Paul Schillings a écrit: Elle se pose beaucoup plus du côté des responsables de ces maisons de repos ou assimilées qui ont deux réactions contradictoires:
- se féliciter du fait que mon passage a réactivité l'existence assoupîe de leurs pensionnaires, s'en réjouir et se monter prêts à envisager de nouvelles méthodes de gestion;
- me reprocher d'avoir réactivé l'existence assoupie de leurs pensionnaires et m'accuser de placer ainsi ces responsables devant de nouvelles difficultés.
Ces réactions contradictoires montrent bien que le problème n’est pas aussi simple que vous le présentez dans votre premier message. C’est dans le comportement de l’ensemble des acteurs que l’on finit par aboutir à des situations de maltraitance sans qu’une volonté délibérée ait besoin d’entrer en jeu. Avancer des « théories du complot » comme vous l’avez fait, certainement par indignation (parfaitement compréhensible), ne fait pas avancer le sujet d’un pouce.
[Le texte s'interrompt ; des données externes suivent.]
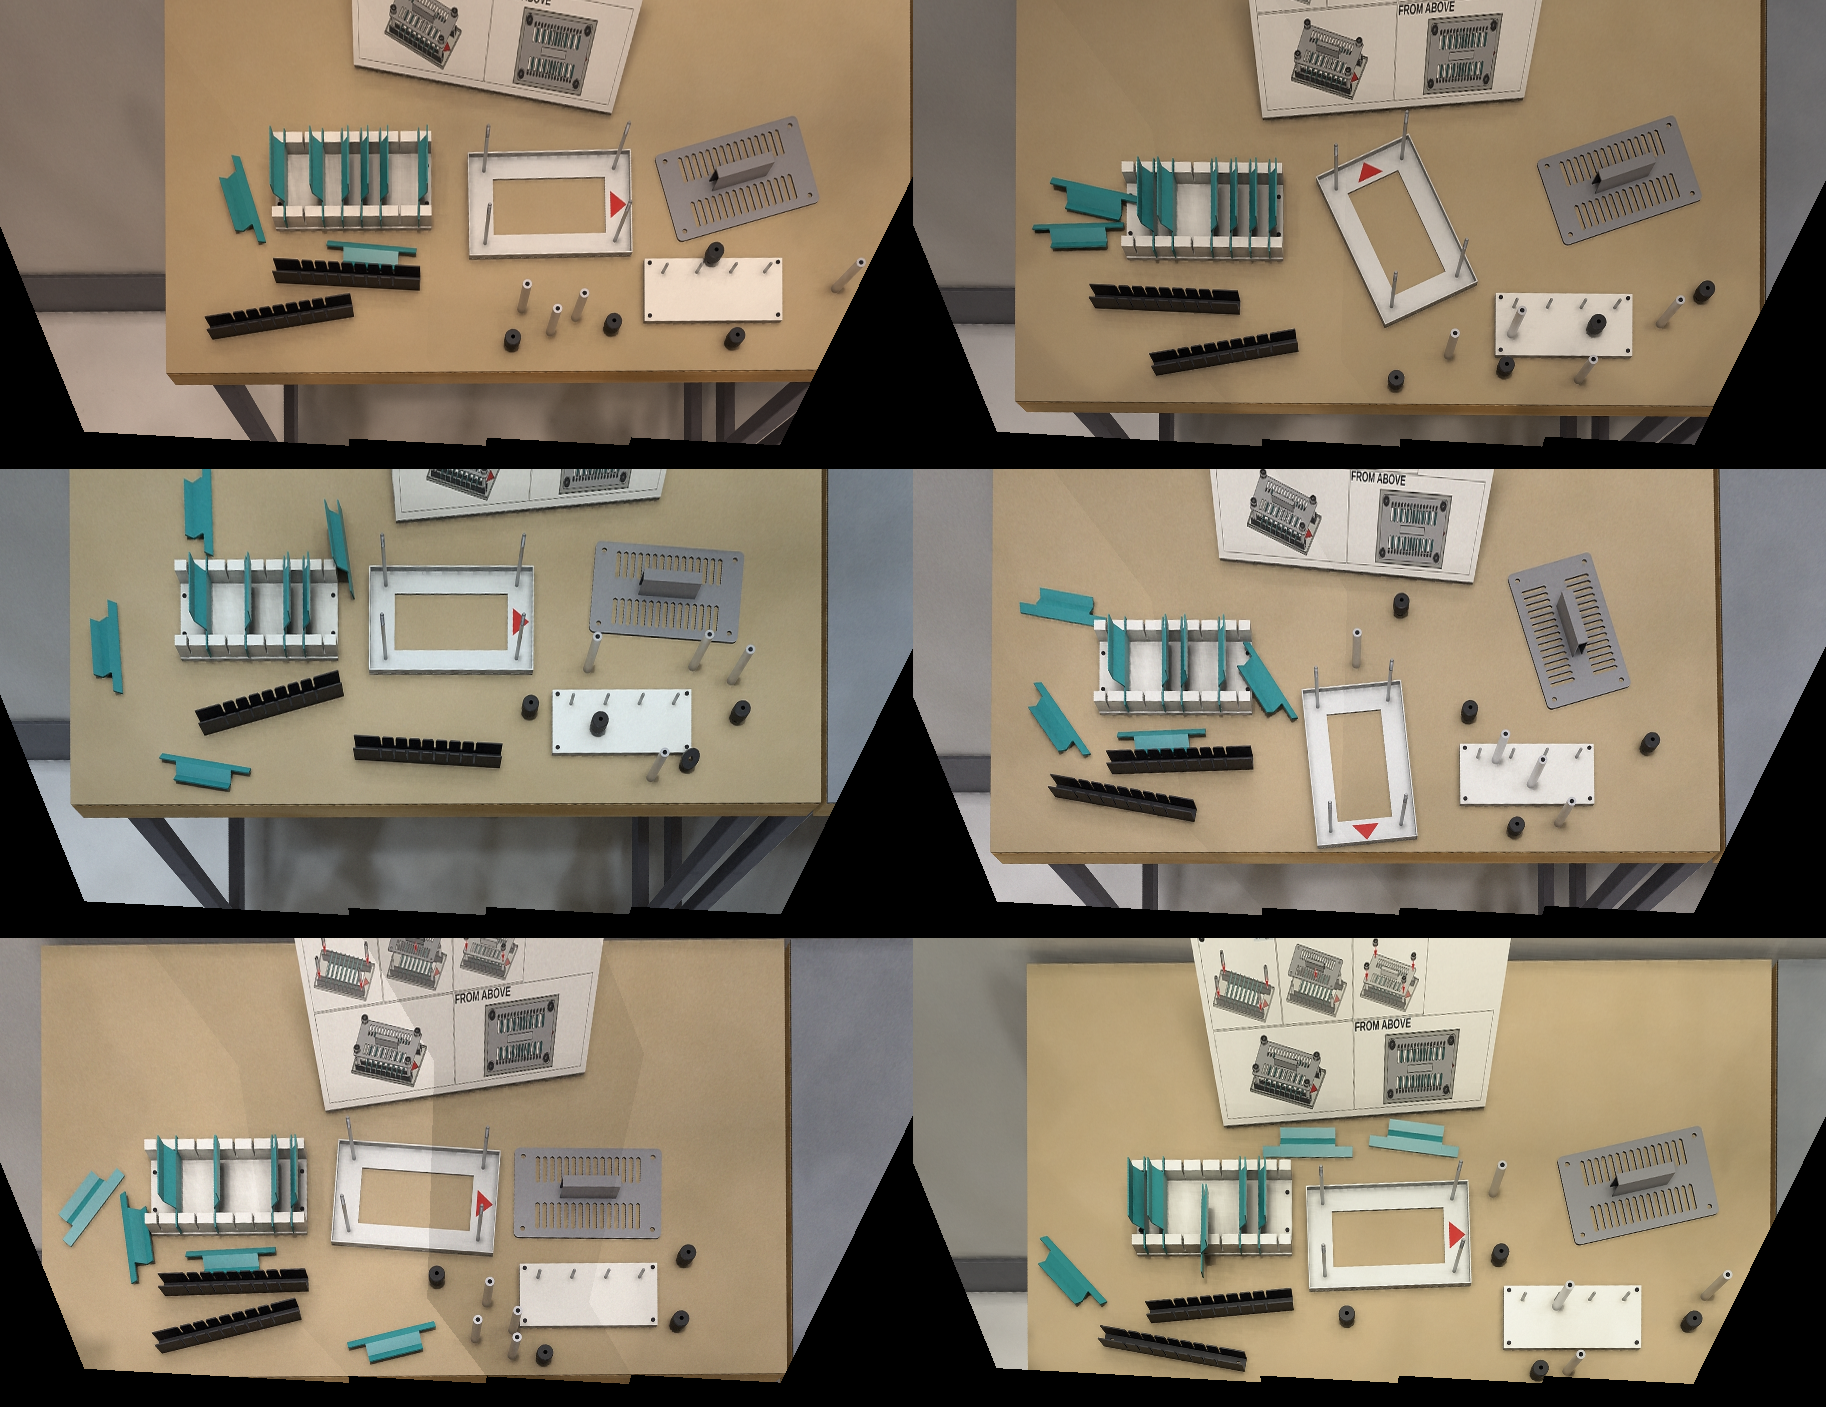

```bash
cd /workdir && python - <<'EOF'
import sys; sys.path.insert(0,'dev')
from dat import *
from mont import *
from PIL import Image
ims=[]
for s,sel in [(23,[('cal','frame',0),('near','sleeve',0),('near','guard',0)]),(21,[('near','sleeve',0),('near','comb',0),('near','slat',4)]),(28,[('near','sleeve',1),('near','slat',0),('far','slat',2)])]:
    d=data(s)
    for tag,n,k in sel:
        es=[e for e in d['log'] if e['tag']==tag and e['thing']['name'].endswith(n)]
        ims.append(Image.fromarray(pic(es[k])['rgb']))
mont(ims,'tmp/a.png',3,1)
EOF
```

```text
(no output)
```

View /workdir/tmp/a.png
Voici deux exemples réels de ce que peut être une société ayant mis en place une « obsolescence programmée » des personnes âgées (pour reprendre vos termes) :
Jean Malaurie, Les derniers rois de Thulé, chapitre IV a écrit: Le vieillard, chez l’Esquimau ancien, n’avait pas droit de cité ; assurément, les temps ont changé, mais si l’on n’encourage plus les vieux à se laisser mourir, l’on se montre toujours à leur endroit d’une sèche indifférence. Ils sont tout juste tolérés.
Il y a dix ans à peine, au Canada, le chasseur, durant ses marches, abandonnait encore ses vieux sur la banquise. Cet abandon, nécessaire en cas de pénurie, se faisait en accord tacite au cours des grands déplacements. À la fin de l’hiver, les Esquimaux fuyaient les villages où avait sévi la famine. Quarante-huit heures de marche de suite sans manger, sans dormir. Rejoindre les autres, vite ; pour partager leurs réserves. C’était alors un lamentable spectacle : deux à trois chiens, guère plus, tirant une pauvre traine (les Inuits de Thulé étaient, il y a encore moins d’un siècle, si démuni qu’ils ne pouvaient se permettre des attelages nombreux). Le père et le fils marchent en avant ; la femme et la fille en arrière. Seul le vieux – la vieille aussi, mais plus rarement : elle meurt en général précocement – est assis à l’arrière de la traîne. Se sachant de trop, il se laisse enfin glisser… Personne ne se tourne ; et cependant que la traîne inexorablement s’éloigne, il songe en lui-même : « j’ai fait mon temps ! Allez-vous-en, vous autres. Vite, allez manger le phoque, le morse de ceux qui voudront bien partager avec vous. » La traine n’est plus qu’un point à l’horizon. L’homme stoïquement attend la fin, se laisse peu à peu geler.
Pierre Clastres, Chronique des Indiens Guayaki, chapitre III a écrit: Kybwyragi, fort occupé à scruter de toutes parts le terrain, ne s’inquiétait pas de ce qui se passait à l’arrière. Sa mère était une waimi, certes, mais il l’avait toujours vue marcher sans difficulté. Peut-être cela ne durerait-il plus très longtemps ; quelqu’un alors dirait : wata kwatä, elle ne peut plus marcher. Chacun comprendrait ce que cela signifiait. Mais apparemment, on n’en était pas encore là. Kybwyragi acceptait d’avance cette issue pour sa mère. Il n’ignorait pas que, tôt ou tard, il faudrait la tuer : dès qu’elle ne pourrait plus marcher. Un jeune homme, désigné par le reste des Aché, s’approcherait d’elle par derrière et lui briserait le crâne d’un coup de hache de pierre. Après quoi, conformément aux enseignements des ancêtres, on procèderait aux funérailles. Tel était le destin des vieilles femmes guayaki.